Los cien cuentos de un peruano único
No siempre los libros póstumos producen alegría, como sí ocurre con Invitación al viaje, un inesperado tomito que acaba de aparecer de Julio Ramón Ribeyro (1929-1994). El peruano fue un cuentista sin pausa y después de mucho escribir había imaginado que no estaría mal llegar al centenar de historias: es apenas estadístico, pero no está de más confirmar que gracias a los cinco inéditos de este libro Ribeyro alcanza la meta redonda de las 100. Basta con sumarlas a las incluidos en la última edición de La palabra del mudo, que a la totalidad conocida le había agregado algunos textos de juventud. Lo curioso es la demora. Los relatos, escritos en los años setenta del siglo pasado, se encontraban prolijamente tipeados –con correcciones y agregados a mano– en una carpetita explícita: “Cuentos inéditos”.
"Ribeyro era un realista extraño, de esos que miran con un catalejo y van nublando lo que ven"
La tardanza, en todo caso, pega bien con el espíritu melancólico de Ribeyro, al que no le molestaba ser contraseña de unos pocos. Durante años, el único libro que circuló en la Argentina cuando estaba en activo fue Prosas apátridas, breves anotaciones que prolongaban su diario, que lleva a su vez un título que es toda una declaración de principios: La tentación del fracaso. En el prólogo a Invitación al viaje, el novelista colombiano Santiago Gamboa perfila de cerca ese temperamento. Cuenta cómo cuando se instaló en París, la ciudad donde vivía Ribeyro, lo persiguió por teléfono con la excusa de una entrevista. “No creo que tenga allá un solo lector” (por Colombia”) le respondió JRR para, deprimido, postergar el encuentro de semana en semana. Bastó, sin embargo, que Gamboa perdiera su único trabajo para que Ribeyro le dijera: “Ah, eso cambia todo”. Fue el inicio de una “desequilibrada amistad”.
Ribeyro siempre se mostró escéptico frente a las veleidades de la autopromoción. Le gustaba proponer de sí mismo la discreta imagen del perdedor solitario, por mucho que sus colegas del boom (al que nunca perteneció del todo) lo tuvieran como el mejor cuentista de su generación. “Estoy inferiormente dotado para la lucha por la existencia”, escribe en un cuaderno, a los 20 años, después de su paso por un trabajo de oficina. Mucho más tarde anotará: “Cuando no estoy frente a mi máquina de escribir me aburro, no sé qué hacer, la vida me parece desperdiciada, el tiempo insoportable. Que lo que haga tenga valor o no es secundario.
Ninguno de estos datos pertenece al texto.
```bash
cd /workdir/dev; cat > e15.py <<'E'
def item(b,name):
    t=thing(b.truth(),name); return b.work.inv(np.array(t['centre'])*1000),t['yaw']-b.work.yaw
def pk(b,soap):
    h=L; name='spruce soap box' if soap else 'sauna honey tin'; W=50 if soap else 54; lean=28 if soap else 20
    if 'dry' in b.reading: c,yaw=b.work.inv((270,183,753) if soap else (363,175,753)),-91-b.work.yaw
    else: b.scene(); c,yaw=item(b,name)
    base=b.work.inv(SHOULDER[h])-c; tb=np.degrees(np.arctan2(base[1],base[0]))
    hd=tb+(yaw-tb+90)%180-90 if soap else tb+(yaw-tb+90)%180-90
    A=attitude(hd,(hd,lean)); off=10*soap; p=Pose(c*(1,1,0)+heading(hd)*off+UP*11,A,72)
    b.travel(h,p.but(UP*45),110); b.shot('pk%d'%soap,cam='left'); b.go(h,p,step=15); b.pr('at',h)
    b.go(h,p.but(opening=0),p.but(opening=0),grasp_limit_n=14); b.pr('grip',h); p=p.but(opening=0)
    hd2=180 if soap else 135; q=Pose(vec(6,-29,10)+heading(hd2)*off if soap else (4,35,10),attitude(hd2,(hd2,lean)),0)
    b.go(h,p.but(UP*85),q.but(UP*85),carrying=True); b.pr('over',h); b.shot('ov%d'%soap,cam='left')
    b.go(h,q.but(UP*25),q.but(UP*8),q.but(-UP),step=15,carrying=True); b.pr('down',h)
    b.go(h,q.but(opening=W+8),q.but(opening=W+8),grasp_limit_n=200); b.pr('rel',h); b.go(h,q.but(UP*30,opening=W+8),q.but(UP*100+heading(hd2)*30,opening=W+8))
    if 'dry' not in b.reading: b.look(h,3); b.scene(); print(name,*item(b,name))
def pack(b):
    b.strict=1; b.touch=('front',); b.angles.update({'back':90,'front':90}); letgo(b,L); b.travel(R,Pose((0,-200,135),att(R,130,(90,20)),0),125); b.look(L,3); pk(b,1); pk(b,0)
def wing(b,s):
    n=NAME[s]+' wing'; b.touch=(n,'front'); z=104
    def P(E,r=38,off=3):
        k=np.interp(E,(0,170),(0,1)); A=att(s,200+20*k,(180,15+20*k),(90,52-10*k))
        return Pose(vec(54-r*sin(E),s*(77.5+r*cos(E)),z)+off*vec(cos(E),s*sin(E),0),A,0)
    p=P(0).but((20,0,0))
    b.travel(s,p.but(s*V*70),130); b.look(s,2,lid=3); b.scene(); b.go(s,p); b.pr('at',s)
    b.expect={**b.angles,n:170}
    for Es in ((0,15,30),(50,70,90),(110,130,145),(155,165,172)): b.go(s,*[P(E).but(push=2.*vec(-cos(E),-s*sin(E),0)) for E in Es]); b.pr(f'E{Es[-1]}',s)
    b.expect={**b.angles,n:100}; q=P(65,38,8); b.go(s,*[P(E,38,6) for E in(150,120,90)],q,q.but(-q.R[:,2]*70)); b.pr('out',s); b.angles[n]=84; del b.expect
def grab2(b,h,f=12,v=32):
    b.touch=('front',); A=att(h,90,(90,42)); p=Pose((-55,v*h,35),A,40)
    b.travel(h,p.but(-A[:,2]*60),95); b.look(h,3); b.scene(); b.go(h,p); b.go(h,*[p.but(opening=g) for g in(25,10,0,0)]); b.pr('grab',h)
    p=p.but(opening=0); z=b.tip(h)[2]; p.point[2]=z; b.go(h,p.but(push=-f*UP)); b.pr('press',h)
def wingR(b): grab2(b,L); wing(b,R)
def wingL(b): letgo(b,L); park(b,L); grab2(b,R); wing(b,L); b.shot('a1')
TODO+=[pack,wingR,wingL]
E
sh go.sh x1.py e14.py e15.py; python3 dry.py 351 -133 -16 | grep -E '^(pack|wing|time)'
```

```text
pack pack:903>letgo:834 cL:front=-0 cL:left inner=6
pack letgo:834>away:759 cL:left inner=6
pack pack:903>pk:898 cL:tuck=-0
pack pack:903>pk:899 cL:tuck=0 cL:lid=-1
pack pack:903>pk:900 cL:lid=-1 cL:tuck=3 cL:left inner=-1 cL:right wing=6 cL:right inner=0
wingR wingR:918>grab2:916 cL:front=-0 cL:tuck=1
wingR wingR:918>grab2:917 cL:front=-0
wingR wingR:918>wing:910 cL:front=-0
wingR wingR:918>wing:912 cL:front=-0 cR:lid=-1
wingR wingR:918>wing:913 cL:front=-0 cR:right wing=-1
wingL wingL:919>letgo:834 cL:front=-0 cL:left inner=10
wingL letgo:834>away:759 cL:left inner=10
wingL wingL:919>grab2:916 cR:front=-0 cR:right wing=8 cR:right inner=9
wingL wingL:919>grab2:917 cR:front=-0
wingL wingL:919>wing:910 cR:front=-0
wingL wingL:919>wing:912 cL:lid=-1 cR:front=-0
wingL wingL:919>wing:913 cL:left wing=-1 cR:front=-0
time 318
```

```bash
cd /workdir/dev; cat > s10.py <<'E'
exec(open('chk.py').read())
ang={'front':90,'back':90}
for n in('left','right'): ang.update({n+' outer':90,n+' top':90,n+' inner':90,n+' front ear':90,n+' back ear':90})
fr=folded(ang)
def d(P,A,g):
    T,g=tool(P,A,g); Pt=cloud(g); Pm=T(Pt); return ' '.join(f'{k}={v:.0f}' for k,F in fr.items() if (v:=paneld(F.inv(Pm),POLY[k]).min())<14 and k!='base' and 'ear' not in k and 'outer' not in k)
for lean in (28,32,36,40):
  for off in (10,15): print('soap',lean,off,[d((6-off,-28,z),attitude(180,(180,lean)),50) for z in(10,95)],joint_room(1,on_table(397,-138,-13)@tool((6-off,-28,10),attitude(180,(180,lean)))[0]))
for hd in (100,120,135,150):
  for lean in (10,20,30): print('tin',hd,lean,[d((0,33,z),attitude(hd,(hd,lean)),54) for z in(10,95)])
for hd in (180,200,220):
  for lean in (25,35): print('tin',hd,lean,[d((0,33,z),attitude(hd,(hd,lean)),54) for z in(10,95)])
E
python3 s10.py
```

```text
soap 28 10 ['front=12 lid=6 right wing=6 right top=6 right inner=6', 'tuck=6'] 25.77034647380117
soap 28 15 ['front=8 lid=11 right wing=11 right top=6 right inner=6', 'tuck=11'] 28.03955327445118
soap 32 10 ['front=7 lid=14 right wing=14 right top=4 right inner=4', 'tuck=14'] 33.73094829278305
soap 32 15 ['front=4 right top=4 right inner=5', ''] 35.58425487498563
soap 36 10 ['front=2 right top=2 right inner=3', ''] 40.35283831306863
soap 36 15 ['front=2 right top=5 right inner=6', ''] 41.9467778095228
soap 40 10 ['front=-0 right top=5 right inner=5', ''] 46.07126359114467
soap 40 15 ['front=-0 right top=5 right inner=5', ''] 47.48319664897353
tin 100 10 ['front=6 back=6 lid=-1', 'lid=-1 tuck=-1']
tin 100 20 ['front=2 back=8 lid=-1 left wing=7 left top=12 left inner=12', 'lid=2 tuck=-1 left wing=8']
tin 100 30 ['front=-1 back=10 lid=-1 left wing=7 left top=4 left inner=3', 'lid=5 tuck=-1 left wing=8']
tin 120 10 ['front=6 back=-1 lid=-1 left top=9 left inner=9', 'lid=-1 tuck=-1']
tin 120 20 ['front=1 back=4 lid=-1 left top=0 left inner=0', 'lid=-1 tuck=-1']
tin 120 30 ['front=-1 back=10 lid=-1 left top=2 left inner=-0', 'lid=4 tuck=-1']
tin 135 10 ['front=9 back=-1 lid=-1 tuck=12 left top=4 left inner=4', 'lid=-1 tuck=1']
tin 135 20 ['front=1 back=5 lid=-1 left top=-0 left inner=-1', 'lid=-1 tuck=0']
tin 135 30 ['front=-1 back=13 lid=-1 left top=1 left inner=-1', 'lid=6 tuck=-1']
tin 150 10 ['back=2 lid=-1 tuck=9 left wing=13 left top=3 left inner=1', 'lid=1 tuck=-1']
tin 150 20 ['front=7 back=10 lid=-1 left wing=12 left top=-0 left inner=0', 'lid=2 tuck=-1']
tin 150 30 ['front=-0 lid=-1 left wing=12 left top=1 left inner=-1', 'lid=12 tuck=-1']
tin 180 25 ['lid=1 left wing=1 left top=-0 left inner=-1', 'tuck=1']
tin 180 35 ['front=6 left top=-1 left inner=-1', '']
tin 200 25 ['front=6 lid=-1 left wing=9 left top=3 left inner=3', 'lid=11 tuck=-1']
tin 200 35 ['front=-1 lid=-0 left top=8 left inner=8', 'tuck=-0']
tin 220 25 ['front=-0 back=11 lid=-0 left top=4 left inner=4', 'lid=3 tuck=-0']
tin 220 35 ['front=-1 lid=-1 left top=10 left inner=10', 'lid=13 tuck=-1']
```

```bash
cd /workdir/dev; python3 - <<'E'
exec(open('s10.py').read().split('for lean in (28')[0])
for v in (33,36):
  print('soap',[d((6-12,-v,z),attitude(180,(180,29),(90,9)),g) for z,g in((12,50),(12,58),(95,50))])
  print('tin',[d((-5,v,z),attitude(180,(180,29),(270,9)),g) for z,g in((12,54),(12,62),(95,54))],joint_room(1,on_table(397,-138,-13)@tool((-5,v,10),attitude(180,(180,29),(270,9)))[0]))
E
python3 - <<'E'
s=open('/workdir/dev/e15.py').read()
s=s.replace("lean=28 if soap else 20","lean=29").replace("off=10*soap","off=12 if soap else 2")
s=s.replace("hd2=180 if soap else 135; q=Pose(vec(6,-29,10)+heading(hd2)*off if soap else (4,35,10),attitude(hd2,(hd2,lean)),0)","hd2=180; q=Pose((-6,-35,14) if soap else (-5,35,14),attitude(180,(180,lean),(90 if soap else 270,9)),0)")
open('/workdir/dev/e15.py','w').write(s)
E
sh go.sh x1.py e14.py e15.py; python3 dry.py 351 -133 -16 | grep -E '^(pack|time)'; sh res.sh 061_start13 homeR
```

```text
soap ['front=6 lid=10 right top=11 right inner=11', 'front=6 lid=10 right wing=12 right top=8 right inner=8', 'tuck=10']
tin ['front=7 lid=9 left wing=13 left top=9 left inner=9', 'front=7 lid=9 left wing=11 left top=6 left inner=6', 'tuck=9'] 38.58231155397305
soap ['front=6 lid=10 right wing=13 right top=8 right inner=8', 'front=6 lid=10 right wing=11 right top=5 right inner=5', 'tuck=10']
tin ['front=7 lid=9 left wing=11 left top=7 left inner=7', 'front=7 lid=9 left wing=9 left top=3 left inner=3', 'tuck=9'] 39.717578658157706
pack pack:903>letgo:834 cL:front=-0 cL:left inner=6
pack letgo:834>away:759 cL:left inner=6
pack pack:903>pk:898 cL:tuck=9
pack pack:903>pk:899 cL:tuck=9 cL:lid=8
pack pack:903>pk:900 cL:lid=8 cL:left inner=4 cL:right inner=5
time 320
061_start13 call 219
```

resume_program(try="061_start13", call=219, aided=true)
Lo importante es que escribir es mi manera de ser, que nada reemplazará”.
Para escapar de esas versiones del tedio, Ribeyro –como tantos otros escritores latinoamericanos– se fue apenas pudo de su país. Recaló primero en Madrid y de ahí saltó a otras ciudades europeas hasta llegar a la capital francesa, donde por décadas fue periodista en la agencia AFP. Para el final de su vida volvió a Lima, ya enfermo y cansado, donde en el barrio de Barranco –tan bien retratado en su novela Los geniecillos dominicales– se pasaba las horas mirando la grisura del mar.
Fue el cierre de un círculo porque, a pesar de su cosmopolitismo, el grueso de su obra –desde Los gallinazos sin plumas, su primer libro, de 1955, hasta cuentos como “Silvio en el Rosedal”– se dedicó a recuperar de manera obstinada los tiempos de infancia y juventud, las ilusiones frustradas, los habitantes de su ciudad natal, personajes más bien oscuros o perdidos, barrios como Miraflores. Sus viajes, Europa y sus vicios (como en el magistral “Solo para fumadores”) son el complemento autobiográfico de ese microcosmos.
Ribeyro era realista, pero un realista extraño, de esos que miran con un catalejo y van nublando lo que ven través de la lente. Sus indicaciones topográficas son tan precisas que todavía hoy caminar por Lima –para cualquiera que lo haya leído– se parece a darse una vuelta por sus ficciones. Y viceversa: “Invitación al viaje”, cuento con título de reminiscencias de Baudelaire, es una manera de volver a su ciudad y a otro tiempo gracias al misterio de la literatura, esa gran realidad virtual.